(Bloomberg) -- The U.S. yield curve steepened after Treasury Secretary Steven Mnuchin said the government is seriously considering extending its debt profile well beyond the current three-decade maximum.
The gap between five- and 30-year Treasury yields widened to 59 basis points, from 56 basis points just before the news broke late Wednesday. The ultra-long bond’s rate climbed to 1.97%, reversing a decline that had driven it to a record low of 1.90% earlier in the day.
The Treasury Department revealed two weeks ago that it was yet again mulling 50- and 100-year bonds, which would let the government lock in historically low rates for longer. “If the conditions are right, then I would anticipate we’ll take advantage of long-term borrowing and execute on that,” Mnuchin said Wednesday in a Bloomberg News interview in Washington.

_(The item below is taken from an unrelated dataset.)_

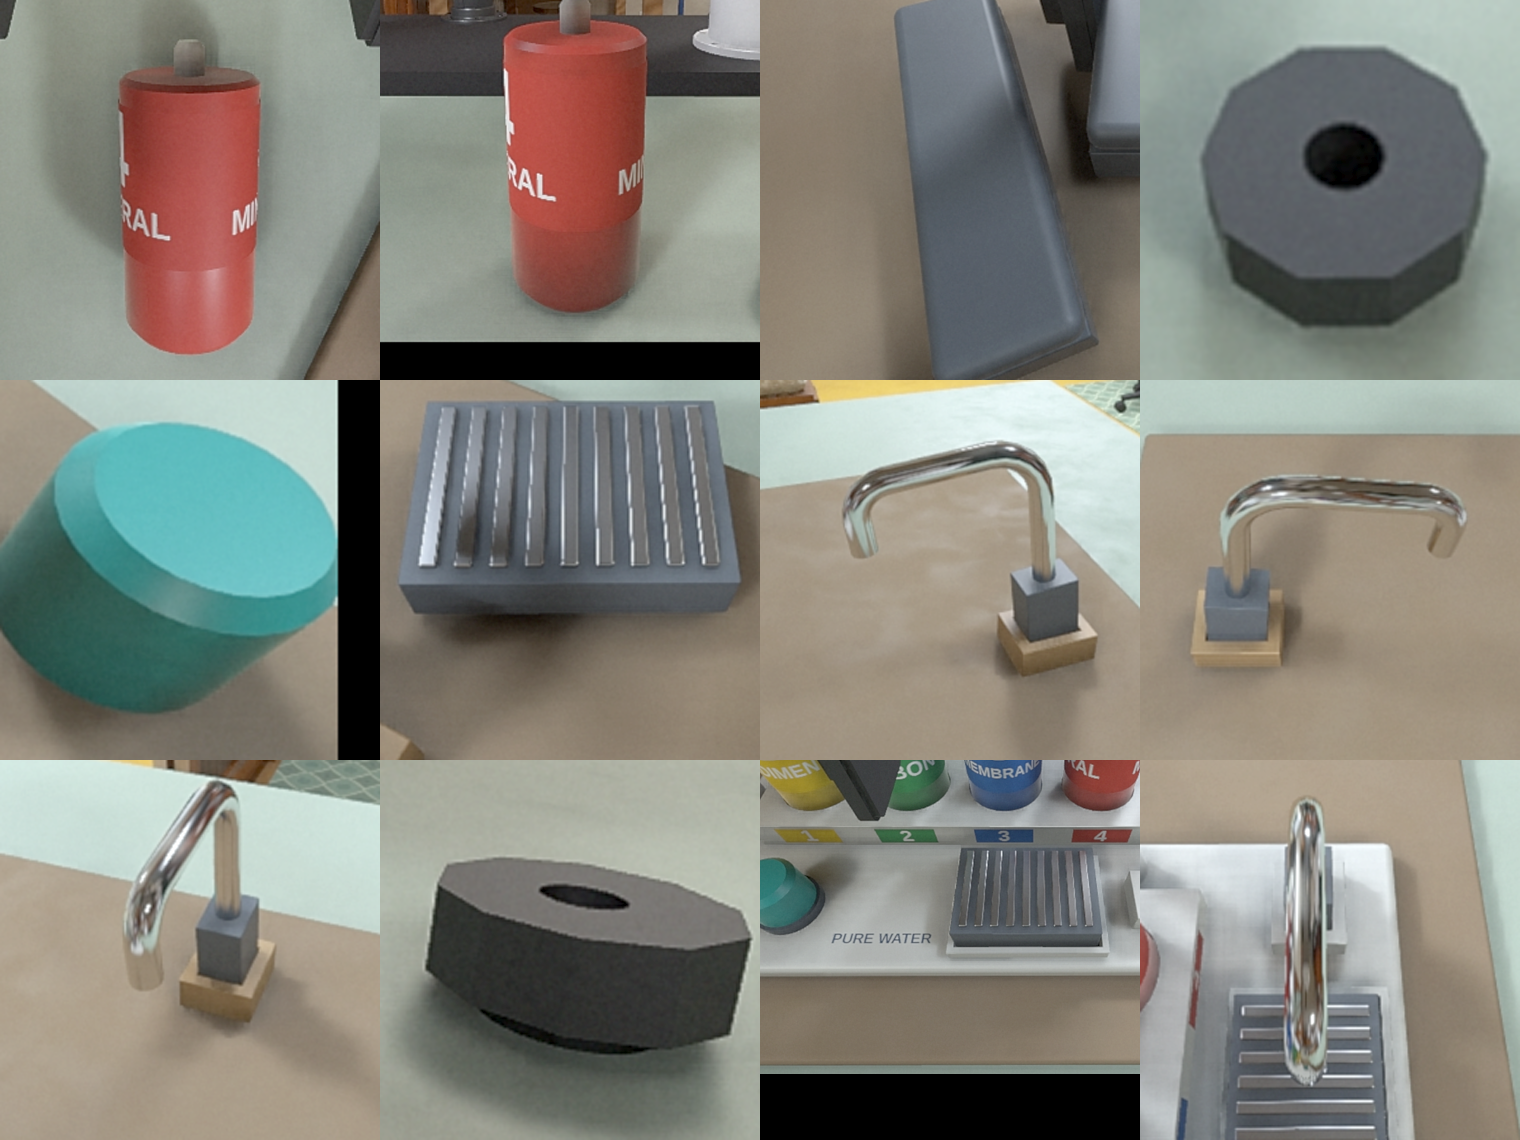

“There was no need for Mnuchin to make remarks that could prompt selling of Treasuries,” said Hidehiro Joke, a bond strategist at Mizuho Securities Co. in Tokyo. “He might have tried to lift long-dated yields given that the yield curve inversion is seen as a sign of recession and cools sentiment.”
Heavy buying of the 30-year bond has driven the sharpest monthly decline in that yield since 2011, as investors have sought safety from global market volatility in one of the few major government markets offering positive yields.
The idea of ultra-long bonds fell flat when it was last floated in 2017, but this may be an auspicious time to revisit it. The world’s spreading pile of negative-yielding securities -- which stands at about $16 trillion -- is driving investors further out global yield curves, in part to finance retirees’ longer lifespans.